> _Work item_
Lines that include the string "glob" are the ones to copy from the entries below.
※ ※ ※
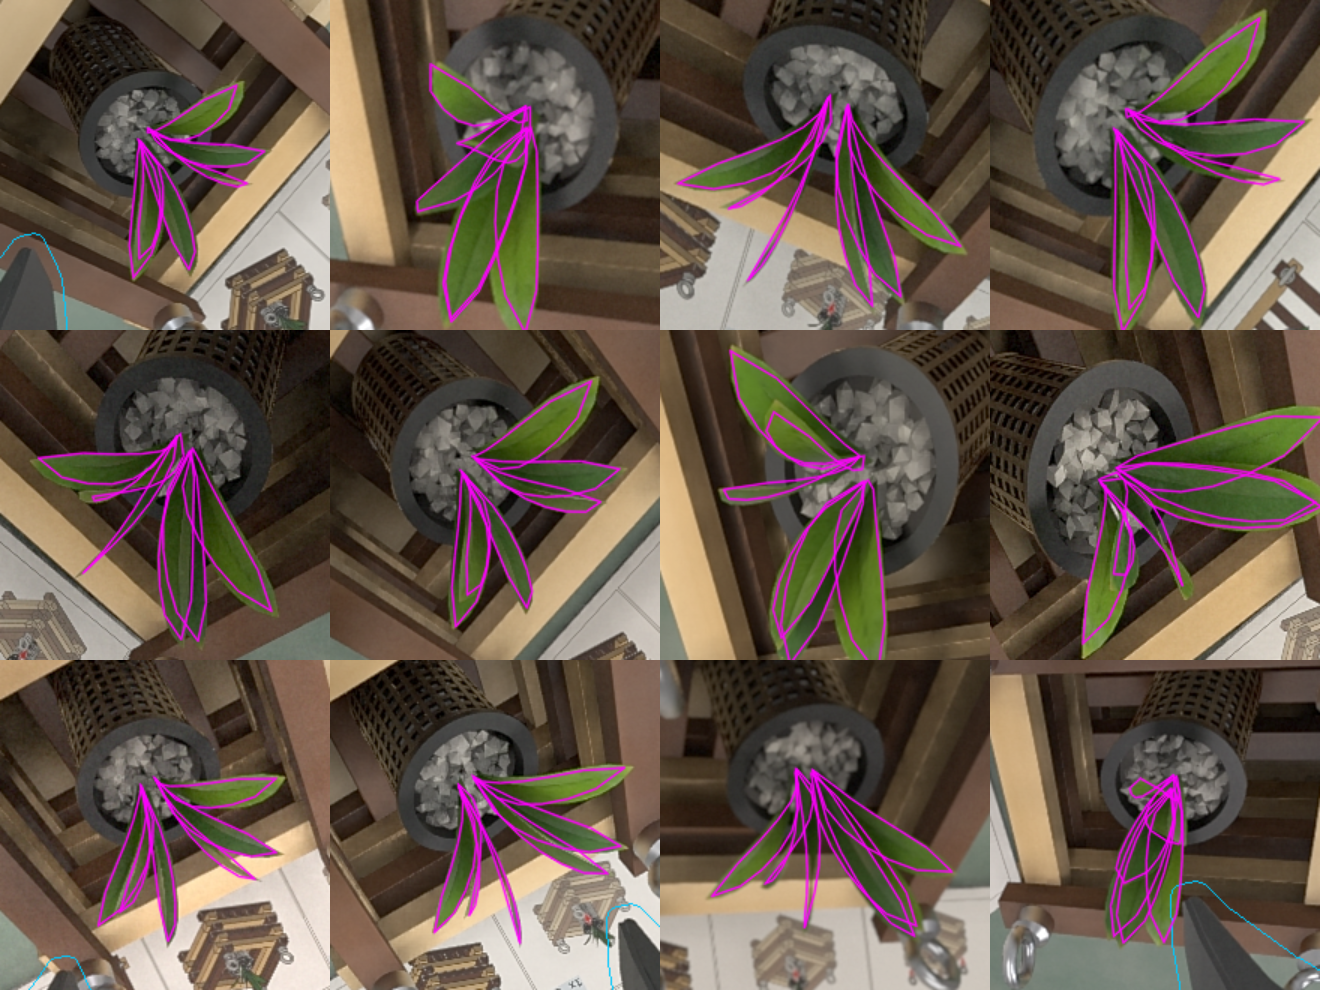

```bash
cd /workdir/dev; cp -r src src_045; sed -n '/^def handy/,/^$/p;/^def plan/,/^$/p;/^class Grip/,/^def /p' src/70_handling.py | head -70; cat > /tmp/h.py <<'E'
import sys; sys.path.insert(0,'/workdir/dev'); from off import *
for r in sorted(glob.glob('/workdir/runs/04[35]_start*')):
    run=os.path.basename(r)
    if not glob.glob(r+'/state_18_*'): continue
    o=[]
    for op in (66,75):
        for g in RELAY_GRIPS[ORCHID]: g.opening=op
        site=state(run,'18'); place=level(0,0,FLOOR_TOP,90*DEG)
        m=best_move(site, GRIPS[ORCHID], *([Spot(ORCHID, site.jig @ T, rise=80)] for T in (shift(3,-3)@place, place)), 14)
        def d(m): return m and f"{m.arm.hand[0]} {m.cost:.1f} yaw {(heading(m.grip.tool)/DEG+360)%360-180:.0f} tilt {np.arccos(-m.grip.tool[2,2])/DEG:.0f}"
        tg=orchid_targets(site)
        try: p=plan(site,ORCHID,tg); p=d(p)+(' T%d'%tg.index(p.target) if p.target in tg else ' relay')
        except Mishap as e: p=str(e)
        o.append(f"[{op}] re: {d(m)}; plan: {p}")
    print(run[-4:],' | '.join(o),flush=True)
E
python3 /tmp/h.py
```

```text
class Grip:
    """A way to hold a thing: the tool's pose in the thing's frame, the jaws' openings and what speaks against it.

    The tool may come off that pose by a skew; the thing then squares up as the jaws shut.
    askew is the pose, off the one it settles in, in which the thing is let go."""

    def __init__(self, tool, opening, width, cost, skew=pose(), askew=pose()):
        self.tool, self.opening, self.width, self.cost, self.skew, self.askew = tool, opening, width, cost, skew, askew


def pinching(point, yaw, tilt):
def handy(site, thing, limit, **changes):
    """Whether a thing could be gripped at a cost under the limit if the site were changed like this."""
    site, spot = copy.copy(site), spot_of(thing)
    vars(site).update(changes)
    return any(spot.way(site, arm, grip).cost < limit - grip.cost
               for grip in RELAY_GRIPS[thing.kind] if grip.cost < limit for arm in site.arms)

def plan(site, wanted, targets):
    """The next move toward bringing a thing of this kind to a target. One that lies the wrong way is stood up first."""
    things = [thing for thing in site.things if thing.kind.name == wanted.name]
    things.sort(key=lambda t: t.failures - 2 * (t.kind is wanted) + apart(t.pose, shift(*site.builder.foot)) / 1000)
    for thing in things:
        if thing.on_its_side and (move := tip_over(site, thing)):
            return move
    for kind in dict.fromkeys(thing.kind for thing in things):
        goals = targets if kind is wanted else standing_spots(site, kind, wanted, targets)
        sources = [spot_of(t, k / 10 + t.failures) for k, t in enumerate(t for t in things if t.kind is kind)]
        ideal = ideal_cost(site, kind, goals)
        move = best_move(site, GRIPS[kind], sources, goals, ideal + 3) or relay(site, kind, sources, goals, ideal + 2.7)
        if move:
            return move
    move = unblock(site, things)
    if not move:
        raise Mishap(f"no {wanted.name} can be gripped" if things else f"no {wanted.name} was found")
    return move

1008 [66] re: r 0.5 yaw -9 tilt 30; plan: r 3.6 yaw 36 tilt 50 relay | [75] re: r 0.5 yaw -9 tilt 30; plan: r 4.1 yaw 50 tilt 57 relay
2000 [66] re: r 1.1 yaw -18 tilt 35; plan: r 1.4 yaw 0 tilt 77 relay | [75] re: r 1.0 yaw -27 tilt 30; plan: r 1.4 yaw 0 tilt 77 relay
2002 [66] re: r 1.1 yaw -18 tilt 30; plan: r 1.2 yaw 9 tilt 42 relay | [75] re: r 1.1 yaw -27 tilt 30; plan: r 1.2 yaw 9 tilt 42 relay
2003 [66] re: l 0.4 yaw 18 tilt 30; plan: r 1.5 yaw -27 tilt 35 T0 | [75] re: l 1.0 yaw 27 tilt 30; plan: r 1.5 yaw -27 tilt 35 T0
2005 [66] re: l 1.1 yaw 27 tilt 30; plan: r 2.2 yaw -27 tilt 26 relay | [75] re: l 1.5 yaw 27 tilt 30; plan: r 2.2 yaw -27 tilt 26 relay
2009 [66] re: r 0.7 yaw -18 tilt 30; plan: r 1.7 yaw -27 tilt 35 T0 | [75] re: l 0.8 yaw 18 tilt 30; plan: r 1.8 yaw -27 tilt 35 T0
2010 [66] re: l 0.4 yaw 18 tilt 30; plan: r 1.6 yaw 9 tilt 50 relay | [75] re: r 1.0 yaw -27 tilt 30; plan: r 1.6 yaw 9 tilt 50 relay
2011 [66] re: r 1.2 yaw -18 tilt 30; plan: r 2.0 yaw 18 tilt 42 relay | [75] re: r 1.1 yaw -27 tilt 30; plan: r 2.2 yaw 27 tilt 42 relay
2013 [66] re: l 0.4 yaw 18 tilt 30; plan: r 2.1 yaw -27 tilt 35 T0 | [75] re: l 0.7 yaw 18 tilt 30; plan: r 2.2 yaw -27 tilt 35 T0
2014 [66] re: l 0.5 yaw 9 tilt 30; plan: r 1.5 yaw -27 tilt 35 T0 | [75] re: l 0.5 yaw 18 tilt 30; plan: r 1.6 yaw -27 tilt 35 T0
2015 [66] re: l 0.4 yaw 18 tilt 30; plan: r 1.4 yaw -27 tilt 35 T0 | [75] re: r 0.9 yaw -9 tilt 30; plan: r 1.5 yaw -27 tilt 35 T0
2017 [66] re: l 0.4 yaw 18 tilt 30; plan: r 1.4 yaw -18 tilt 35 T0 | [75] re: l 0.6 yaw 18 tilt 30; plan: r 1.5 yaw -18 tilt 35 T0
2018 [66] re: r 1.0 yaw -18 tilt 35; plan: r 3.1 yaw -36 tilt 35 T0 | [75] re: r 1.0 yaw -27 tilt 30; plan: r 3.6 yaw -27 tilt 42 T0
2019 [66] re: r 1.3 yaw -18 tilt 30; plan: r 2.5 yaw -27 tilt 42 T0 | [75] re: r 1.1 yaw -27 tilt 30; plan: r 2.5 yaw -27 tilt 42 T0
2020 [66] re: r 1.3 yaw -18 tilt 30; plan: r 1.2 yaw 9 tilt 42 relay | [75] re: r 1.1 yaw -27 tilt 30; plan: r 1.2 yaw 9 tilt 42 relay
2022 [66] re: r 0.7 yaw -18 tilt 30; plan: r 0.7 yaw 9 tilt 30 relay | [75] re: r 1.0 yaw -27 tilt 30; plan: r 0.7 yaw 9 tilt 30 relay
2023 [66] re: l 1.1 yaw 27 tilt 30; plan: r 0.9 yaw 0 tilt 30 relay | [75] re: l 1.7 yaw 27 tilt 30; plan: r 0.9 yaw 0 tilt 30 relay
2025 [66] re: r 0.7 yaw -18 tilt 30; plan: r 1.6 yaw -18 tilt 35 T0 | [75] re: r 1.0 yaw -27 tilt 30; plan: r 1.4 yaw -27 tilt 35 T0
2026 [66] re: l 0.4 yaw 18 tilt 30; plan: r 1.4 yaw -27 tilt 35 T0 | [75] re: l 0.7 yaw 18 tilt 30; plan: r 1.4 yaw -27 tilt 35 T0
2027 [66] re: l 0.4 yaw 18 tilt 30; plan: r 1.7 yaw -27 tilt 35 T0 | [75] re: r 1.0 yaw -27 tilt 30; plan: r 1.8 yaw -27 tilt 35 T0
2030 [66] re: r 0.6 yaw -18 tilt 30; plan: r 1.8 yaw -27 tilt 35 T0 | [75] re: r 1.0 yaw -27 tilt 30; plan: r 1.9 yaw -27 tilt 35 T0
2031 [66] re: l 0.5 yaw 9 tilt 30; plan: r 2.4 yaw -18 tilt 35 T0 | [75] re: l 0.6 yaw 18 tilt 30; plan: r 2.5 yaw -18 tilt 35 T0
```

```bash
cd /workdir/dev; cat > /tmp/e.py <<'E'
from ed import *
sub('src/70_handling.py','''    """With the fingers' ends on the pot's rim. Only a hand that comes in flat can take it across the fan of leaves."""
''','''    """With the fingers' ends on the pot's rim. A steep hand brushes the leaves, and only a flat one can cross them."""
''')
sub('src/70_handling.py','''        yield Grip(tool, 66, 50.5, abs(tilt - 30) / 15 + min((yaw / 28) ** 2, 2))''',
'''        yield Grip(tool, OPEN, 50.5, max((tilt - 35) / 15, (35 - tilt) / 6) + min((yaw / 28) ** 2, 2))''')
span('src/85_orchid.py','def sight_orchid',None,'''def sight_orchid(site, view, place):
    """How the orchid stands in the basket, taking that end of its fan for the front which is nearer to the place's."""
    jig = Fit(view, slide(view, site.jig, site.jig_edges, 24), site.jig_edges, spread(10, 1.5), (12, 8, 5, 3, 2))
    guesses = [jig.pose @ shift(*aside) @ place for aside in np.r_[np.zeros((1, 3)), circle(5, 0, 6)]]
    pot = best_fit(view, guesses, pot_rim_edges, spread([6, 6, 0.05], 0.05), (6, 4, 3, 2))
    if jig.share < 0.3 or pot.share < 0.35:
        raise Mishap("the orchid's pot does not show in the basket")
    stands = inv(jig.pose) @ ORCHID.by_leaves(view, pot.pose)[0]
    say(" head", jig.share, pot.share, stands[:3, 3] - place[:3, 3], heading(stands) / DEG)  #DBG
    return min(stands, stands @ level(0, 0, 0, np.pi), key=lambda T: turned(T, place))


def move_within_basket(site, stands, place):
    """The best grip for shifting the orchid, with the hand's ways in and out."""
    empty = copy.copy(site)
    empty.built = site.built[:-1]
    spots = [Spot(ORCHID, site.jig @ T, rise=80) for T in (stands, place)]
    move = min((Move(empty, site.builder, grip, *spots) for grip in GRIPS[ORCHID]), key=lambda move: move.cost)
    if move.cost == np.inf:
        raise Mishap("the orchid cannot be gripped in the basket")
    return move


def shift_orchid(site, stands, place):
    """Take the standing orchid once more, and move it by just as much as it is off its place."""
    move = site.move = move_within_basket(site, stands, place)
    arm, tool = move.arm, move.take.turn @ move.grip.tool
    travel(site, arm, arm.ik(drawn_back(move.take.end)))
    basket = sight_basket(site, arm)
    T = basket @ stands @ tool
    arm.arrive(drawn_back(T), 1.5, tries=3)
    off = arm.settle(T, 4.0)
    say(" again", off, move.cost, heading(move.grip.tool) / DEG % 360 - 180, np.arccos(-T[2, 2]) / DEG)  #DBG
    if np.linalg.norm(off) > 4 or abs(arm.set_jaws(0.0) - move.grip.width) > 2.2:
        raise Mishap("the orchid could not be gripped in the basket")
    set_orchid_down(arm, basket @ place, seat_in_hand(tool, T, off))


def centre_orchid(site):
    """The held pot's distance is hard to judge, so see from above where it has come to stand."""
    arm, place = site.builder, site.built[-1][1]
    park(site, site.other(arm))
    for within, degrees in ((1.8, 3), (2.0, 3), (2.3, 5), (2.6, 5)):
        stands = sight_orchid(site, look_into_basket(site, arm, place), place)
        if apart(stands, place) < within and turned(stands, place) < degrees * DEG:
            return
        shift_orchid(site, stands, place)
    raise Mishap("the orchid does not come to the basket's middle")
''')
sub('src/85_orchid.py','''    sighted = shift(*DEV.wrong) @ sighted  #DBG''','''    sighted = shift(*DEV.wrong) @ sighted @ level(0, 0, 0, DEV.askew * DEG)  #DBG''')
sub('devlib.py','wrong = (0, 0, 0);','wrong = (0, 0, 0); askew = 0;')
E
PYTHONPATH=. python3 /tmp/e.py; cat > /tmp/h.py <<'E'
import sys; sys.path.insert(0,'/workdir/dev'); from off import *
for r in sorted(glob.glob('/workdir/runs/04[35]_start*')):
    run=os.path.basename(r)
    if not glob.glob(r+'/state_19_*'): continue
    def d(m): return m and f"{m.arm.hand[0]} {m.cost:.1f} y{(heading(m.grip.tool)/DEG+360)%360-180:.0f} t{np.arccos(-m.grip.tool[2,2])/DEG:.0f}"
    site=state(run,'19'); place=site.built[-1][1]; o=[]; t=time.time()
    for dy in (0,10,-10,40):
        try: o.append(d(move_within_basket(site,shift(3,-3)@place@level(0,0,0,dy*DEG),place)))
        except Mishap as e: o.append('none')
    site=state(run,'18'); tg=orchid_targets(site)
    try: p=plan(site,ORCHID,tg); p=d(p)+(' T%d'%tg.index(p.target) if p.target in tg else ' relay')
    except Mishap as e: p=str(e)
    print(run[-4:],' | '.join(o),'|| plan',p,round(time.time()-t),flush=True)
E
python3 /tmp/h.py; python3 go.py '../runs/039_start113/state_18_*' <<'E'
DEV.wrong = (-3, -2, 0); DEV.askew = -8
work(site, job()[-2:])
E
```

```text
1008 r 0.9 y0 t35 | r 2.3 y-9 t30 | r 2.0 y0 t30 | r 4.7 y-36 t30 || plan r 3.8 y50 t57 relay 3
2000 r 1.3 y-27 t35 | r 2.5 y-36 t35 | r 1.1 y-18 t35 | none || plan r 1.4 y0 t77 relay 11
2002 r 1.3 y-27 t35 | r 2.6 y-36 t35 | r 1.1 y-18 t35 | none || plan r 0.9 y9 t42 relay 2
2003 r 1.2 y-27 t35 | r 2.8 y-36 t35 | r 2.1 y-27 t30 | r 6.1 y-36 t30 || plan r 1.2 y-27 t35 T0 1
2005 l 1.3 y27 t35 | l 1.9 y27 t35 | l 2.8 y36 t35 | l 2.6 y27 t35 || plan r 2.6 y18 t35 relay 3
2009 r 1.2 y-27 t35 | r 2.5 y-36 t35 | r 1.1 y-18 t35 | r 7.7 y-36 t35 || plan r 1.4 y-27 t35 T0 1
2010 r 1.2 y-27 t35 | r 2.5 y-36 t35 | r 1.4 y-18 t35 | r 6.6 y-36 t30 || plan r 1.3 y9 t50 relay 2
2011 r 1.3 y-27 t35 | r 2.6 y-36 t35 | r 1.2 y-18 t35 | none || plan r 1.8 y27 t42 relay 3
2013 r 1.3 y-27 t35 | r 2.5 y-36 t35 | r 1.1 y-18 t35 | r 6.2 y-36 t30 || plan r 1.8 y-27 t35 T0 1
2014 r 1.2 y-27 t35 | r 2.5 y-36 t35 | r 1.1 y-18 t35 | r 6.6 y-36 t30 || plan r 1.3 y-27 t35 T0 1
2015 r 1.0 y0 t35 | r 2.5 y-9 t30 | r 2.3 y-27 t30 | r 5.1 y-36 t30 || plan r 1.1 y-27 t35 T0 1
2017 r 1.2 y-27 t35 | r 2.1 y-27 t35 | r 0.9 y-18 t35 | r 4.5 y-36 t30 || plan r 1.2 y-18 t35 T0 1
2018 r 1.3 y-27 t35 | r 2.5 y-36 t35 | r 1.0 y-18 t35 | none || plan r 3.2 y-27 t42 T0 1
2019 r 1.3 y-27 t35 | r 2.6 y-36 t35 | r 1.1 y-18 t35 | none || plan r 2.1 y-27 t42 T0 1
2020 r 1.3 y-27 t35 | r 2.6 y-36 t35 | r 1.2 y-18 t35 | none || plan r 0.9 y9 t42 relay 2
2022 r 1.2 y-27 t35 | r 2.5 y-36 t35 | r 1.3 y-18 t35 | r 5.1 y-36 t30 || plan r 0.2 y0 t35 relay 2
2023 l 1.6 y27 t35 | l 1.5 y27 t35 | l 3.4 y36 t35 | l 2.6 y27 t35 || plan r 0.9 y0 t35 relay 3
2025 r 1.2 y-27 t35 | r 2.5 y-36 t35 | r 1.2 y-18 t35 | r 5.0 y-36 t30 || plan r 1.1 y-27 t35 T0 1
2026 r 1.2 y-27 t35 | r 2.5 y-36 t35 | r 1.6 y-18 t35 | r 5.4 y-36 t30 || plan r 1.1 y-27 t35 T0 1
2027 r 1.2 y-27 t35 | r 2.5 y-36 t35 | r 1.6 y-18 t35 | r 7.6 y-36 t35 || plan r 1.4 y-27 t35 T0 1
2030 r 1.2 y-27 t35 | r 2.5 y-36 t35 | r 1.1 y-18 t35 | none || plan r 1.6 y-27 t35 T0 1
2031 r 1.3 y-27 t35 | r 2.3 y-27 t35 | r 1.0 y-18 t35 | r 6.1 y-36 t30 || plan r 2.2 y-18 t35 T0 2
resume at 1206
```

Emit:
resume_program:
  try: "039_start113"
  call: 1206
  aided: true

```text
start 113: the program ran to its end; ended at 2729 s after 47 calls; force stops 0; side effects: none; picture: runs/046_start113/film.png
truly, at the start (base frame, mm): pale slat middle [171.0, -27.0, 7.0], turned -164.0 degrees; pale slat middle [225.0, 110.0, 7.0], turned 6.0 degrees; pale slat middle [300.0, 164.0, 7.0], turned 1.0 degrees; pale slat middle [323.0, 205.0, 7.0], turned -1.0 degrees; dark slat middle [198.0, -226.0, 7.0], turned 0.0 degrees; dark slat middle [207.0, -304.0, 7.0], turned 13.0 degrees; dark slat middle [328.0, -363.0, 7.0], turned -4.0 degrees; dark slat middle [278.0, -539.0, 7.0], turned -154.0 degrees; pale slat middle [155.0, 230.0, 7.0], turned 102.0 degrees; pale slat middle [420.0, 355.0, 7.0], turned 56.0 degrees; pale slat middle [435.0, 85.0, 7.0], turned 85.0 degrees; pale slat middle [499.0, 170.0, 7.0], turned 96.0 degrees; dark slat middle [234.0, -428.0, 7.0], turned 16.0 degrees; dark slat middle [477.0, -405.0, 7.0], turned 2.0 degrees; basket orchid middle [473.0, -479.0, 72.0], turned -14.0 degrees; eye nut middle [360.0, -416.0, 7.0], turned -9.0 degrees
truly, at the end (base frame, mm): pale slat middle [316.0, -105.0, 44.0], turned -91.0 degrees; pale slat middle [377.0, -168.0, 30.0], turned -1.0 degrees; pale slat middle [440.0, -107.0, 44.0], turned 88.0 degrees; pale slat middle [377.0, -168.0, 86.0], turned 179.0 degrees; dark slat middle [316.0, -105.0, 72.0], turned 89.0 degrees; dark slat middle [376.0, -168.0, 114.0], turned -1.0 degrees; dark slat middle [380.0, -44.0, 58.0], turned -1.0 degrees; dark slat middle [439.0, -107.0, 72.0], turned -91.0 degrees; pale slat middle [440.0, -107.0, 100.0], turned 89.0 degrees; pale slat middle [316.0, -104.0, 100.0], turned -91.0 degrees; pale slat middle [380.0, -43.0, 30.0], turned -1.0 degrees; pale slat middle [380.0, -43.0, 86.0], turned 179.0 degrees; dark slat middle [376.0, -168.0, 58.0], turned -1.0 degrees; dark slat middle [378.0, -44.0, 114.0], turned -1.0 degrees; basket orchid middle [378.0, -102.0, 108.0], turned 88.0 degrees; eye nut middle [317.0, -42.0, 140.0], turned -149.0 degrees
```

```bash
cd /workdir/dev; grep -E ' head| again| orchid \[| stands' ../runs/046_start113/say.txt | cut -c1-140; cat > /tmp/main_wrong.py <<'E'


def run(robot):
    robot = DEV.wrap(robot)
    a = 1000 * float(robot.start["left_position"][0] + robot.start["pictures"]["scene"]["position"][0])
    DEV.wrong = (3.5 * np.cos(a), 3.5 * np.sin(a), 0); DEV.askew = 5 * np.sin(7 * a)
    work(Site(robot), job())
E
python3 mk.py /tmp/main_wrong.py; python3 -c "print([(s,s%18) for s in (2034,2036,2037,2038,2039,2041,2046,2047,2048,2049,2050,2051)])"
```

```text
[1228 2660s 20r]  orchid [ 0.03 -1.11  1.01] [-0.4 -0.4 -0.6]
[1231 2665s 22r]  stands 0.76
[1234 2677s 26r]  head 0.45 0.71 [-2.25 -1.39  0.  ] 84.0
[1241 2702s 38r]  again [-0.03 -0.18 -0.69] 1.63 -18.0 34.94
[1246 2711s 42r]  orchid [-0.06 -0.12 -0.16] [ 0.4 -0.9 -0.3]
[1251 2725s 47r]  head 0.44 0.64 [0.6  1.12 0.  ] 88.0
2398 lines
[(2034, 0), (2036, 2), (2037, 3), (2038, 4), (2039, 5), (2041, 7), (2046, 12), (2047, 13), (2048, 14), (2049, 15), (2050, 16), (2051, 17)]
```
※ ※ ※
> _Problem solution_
for r in sorted(glob.glob('/workdir/runs/04[35]_start*')):
    if not glob.glob(r+'/state_18_*'): continue
for r in sorted(glob.glob('/workdir/runs/04[35]_start*')):
    if not glob.glob(r+'/state_19_*'): continue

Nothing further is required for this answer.